Britain’s Royal Navy closely monitored two Russian warships and their support vessels that passed through the English Channel overnight Tuesday, claiming the development “routine” despite tension between London and Moscow over a nerve attack on a former Russian spy in the United Kingdom earlier this year.
In a statement Wednesday, the Royal Navy said one its destroyers, the HMS Diamond, had “shadowed” the Russian warships as they moved through the channel. It was the second time this summer that Moscow has sent ships through the passage and the third time since January.

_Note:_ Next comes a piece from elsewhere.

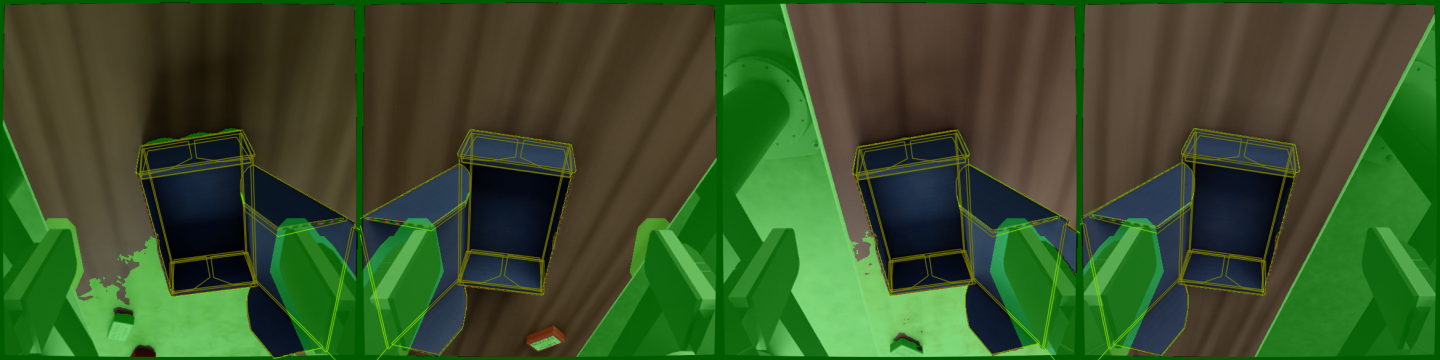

“This is routine business for the Royal Navy,” Commander Ben Keith of the HMS Diamond said in the statement, which identified the Russian warships as the destroyer Severomorsk and cruiser Marshal Ustinov.
Russia’s official Tass news agency reported Tuesday that the two vessels would be heading through the English Channel on a long-distance voyage to the Atlantic, describing the Ustinov as “missile-carrying,” and the Severomorsk as a “large anti-submarine warfare ship.”
The vessels are en-route on a long-voyage mission to the Atlantic Ocean, where they will “hold training and drills to practice ship damage control, assistance to seafarers in distress and the provision of all types of protection and defense,” the agency reported.
The British Royal Navy downplayed the passage through the English Channel in contrast to some British news reports, which hyped the situation as a major provocation by Russian President Vladimir Putin.
The Sun newspaper ran with the headline: “Sabre-rattling Vladimir Putin sends group of warships through the English Channel as Royal Navy scrambles to intercept.”
Tuesday’s development came roughly four months after relations between Moscow and London hit a low following the March nerve agent in the U.K. on former Russian spy Sergei Skripal.
Mr. Skripal is reported to have been a double agent who also worked with British intelligence. Authorities in the U.K. claim Russian agents carried out the attack on him. Moscow denies the accusation.